I have done some testing with a commercial VPN provider using hAP ac2. The providers supports both WireGuard and IKEv2 IPSec, and I was curious to see how IPSec hardware acceleration comes into play. I used a computer with a static IP that was routed through VPN, using routing rules for WireGuard and srcnat for IPSec (to make it match the policy). Tested one scenario at a time, having disabled the other configuration.
The outcome was not what I would expect. Both options saturated my 120Mbit WAN link, so that is not a concern. With IPSec I saw one CPU core on the router hitting 70-80%, occasionally 90%. Profiling showed most CPU time on networking category. Other cores were much less used, the 4th core being hardly used at all. Overall utilization was 35-40%.
In the installed SA window I saw EH - HW-AEAD, which indicates the encryption was hardware accelerated.
With WireGuard overall CPU utilization was higher as expected, 50-60%, but it utilized all cores much better. Top core was 60-70% - lower than with IPSec. Top two cores were almost equally loaded. Profiling showed unclassified as the top category; wireguard category only a few percent. Because I don’t have to disable fasttrack with WireGuard, I watched that firewall rule graph as well. There was some fasttracking, around 3-8Mbps, some of it was likely other traffic on the network. But not enough to make a big impact on CPU in this particular test.
I have a few dozen firewall rules, queue trees enabled on interface HTB, and fasttracked enabled. For IPSec connection I had to add a rule to bypass fasttrack for the device routed through VPN. In both scenarios masquerade NAT is not fasttracked because after encapsulation the packet is originating from the router itself, hence output chain that is never fasttracked. So I don’t think fasttrack plays a role here.
The bottom line is hardware offloaded IPSec didn’t really have any advantage over CPU-based WireGuard encryption for this use case. In fact, it would hit the single-core ceiling sooner than WG. I have always thought I had IPSec acceleration in my back pocket as an extra hardware resource. But it turns out in real world the acceleration isn’t that useful. Of course, if I needed IPSec for other reasons, I’m sure without acceleration it would be much worse. I also realize not all devices have 4-core ARM CPU like hAP ac2 that can be leveraged by WireGuard so nicely. Something like hEX would very likely favor IPSec since it has higher CPU clock (better single core processing) and less cores (worse for WireGuard), although not sure if the two architectures can be compared directly.
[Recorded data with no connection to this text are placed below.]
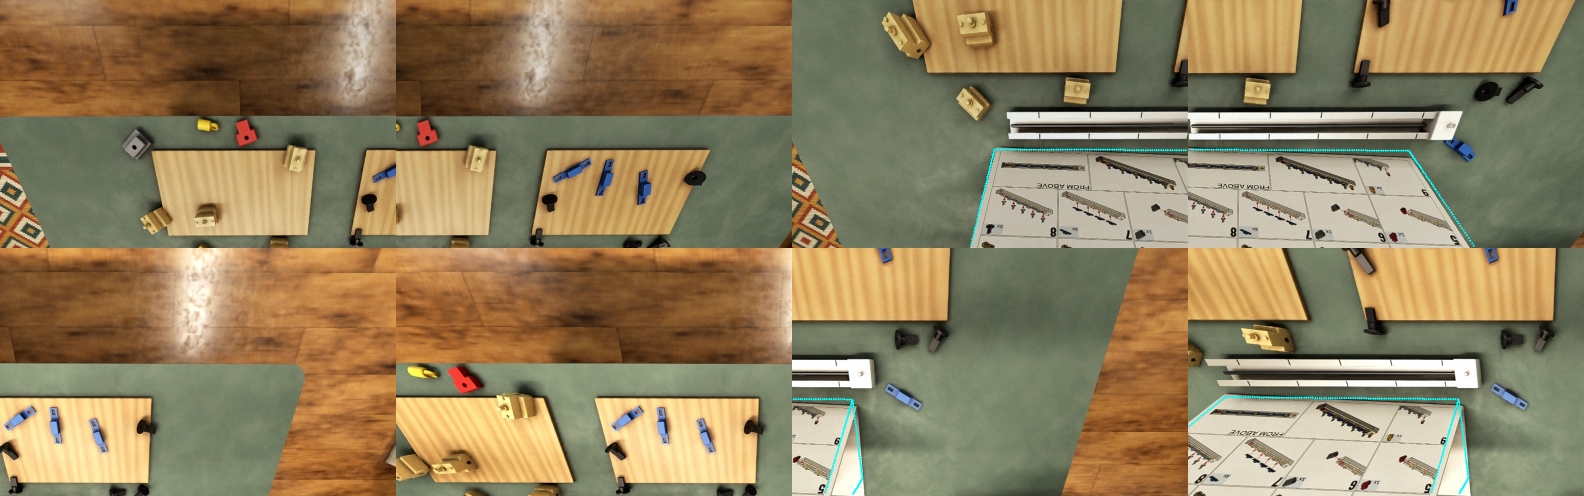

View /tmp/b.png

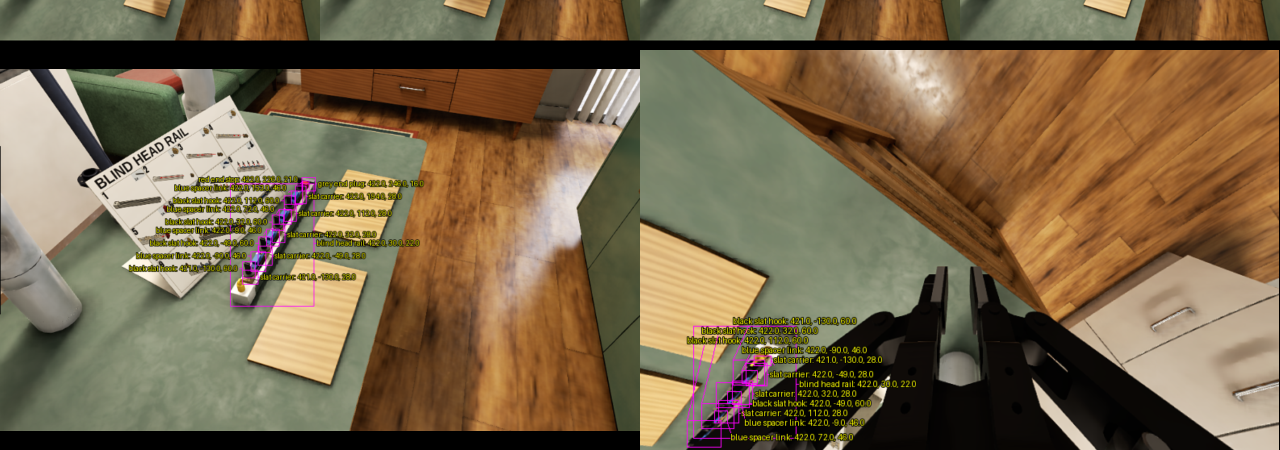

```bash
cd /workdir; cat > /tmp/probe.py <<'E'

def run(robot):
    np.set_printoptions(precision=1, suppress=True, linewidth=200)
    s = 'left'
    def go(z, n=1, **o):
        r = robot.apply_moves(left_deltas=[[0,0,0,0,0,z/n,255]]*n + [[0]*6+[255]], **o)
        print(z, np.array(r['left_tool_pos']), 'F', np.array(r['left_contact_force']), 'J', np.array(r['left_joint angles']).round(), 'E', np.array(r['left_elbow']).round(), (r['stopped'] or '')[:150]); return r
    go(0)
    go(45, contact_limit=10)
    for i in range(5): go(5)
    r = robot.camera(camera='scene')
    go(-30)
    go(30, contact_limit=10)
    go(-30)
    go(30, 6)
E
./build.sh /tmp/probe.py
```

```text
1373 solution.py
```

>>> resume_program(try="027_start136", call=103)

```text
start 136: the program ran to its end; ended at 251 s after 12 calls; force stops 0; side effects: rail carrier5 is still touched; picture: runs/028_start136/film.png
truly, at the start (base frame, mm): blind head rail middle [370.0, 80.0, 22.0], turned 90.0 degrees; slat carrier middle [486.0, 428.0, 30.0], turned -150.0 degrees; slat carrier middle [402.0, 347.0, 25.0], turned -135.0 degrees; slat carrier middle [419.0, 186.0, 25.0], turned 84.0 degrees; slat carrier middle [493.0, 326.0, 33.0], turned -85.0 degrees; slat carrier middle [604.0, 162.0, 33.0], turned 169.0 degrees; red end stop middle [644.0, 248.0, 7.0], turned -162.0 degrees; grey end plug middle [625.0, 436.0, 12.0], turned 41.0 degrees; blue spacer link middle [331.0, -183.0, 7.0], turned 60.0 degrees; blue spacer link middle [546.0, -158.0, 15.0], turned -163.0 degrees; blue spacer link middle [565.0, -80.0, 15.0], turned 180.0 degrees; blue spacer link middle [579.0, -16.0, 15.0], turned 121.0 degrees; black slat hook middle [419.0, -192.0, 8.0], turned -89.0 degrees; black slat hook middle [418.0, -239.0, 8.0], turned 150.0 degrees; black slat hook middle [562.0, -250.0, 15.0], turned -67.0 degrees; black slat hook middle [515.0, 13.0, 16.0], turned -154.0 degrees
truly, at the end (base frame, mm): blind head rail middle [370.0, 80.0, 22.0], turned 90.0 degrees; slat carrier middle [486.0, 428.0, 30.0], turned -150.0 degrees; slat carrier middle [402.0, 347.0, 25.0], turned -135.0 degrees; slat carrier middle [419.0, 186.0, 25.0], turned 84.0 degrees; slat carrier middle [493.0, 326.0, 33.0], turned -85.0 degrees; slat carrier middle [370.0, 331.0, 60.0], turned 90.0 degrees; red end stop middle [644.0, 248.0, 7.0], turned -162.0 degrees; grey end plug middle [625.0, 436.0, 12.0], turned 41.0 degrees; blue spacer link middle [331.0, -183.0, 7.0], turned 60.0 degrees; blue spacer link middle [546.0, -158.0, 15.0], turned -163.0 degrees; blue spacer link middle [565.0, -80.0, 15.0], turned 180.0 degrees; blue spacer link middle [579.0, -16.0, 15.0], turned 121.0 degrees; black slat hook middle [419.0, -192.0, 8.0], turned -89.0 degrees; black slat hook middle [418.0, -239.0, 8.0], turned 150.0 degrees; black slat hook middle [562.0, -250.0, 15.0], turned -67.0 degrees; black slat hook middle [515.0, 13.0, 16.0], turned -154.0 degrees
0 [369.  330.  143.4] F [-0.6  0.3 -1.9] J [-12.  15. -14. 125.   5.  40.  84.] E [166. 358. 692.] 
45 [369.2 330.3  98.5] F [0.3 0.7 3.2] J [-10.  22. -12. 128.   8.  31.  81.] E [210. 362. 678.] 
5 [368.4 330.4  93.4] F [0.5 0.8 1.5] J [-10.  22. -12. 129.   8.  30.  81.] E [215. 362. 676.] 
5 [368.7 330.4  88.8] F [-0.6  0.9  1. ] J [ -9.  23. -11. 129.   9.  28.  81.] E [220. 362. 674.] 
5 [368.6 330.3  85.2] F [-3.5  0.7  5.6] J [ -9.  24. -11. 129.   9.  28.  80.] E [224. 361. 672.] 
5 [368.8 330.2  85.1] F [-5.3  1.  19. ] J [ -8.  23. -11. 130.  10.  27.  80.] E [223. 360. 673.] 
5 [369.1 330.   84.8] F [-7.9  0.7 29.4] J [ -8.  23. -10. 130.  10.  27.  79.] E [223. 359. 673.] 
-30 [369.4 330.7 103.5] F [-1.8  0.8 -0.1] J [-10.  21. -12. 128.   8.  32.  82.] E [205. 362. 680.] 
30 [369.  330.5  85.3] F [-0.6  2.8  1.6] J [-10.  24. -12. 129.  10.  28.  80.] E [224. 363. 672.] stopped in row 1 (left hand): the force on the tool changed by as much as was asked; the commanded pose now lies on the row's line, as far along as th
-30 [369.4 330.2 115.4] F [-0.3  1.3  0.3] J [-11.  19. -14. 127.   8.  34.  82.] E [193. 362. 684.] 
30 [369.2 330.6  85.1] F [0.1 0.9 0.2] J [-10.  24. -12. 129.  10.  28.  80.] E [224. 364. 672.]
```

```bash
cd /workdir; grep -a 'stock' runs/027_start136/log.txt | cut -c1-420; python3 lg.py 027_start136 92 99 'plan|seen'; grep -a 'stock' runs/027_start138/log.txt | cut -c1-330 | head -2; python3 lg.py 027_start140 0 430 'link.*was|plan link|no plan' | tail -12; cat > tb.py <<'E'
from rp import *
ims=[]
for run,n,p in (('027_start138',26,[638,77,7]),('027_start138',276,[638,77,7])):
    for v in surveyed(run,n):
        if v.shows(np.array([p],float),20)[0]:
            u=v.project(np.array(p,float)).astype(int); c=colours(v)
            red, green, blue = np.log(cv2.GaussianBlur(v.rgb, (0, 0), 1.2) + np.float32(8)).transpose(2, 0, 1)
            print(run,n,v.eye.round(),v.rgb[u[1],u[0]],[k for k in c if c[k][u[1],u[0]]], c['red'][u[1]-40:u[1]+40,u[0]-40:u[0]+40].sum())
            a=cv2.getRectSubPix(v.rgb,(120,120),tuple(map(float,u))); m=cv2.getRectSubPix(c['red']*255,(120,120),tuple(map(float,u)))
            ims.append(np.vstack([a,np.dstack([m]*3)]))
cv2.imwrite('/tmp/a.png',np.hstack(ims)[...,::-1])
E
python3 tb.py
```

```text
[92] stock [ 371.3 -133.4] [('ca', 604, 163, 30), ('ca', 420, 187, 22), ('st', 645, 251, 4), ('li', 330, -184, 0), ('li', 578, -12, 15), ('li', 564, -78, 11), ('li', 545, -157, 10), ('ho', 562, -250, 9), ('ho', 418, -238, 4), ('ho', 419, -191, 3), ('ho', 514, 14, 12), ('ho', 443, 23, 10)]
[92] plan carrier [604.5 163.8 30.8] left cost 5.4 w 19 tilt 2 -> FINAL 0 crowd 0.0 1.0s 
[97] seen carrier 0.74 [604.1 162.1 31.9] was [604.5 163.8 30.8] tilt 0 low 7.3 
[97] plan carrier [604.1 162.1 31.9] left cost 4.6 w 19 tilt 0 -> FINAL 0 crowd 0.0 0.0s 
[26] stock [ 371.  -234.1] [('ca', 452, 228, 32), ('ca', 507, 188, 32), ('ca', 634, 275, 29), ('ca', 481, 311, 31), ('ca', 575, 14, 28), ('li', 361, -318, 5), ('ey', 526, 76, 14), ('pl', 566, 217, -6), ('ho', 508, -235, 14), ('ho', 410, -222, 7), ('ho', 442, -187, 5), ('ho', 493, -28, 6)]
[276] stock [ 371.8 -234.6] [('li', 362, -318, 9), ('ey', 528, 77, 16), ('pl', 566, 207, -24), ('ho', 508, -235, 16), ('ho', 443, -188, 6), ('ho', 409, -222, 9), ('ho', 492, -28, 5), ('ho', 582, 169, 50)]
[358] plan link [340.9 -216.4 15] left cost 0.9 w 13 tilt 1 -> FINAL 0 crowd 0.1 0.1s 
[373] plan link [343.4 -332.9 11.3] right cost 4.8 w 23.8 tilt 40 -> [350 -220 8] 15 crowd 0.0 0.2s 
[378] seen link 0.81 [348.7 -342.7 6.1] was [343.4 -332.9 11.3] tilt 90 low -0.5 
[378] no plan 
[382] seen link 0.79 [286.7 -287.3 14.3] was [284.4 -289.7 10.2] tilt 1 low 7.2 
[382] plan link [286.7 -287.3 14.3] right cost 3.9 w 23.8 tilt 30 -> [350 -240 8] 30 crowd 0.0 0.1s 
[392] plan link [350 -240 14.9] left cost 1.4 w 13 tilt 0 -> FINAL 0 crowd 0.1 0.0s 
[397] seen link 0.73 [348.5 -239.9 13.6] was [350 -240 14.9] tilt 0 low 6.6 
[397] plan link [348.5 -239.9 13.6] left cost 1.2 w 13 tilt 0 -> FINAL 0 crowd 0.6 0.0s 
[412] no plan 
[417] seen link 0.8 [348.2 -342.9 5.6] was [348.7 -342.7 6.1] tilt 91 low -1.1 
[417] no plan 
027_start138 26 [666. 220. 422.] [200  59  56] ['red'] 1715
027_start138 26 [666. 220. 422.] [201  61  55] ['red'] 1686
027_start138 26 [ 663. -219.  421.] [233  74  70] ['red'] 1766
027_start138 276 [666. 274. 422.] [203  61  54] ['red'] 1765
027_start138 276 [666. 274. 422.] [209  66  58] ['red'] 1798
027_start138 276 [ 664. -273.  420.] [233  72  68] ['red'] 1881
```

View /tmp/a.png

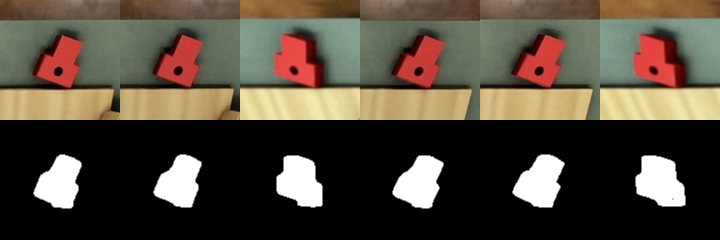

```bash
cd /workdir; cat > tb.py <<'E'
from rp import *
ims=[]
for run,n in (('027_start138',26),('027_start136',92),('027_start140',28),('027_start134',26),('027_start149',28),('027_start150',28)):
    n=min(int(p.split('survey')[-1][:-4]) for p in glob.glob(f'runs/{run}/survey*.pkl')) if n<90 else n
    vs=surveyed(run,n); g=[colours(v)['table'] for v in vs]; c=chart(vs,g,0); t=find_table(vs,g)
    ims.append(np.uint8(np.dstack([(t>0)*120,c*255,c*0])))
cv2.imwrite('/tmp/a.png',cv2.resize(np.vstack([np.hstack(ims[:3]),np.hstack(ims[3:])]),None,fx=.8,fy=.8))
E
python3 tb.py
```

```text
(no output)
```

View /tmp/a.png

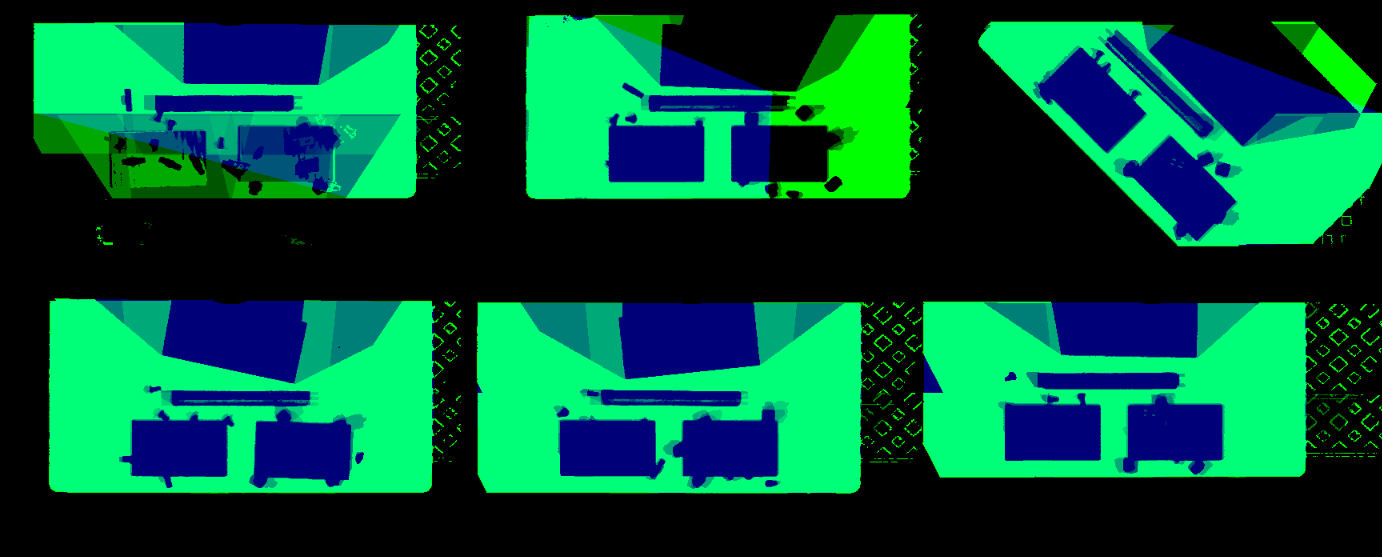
Still, I fail to understand how it is possible that hardware accelerated IPSec was using more CPU. Yes, overall CPU was much less, but I’m not sure how much of it could be used for higher WAN bandwidth, for example, if it comes down to a single core being overloaded. The packet flow isn’t that much different between the two options:
WireGuard:
Device -> routing rule to WG -> srcnat -> WG encryption and encapsulation -> routing to WAN out -> masquerade NAT
IPSec:
Device -> routing to WAN out -> srcnat -> IPSec policy match -> IPSec HW encryption and encapsulation -> routing to WAN out -> masquerade NAT
If the above is accurate, then it probably means IPSec policy match processing is quite heavy. I also suspect only encryption is done in hardware, but encapsulation is still done in CPU. So that’s double encapsulation for IPSec (as opposed to single with WG) - ESP first and then NAT-T. Perhaps the MTU was not optimal for IPSec, so if there was more packet fragmentation, that would add to CPU utilization. Although I didn’t have to make anything special for MTU in either cases. I don’t think fasttrack plays any role here since in both cases the packets are effectively destined to the router itself, and then originate from the router itself after processing.
Am I missing something? I’m also curious to hear your experience with IPSec hardware acceleration on MikroTik devices and how it affects CPU.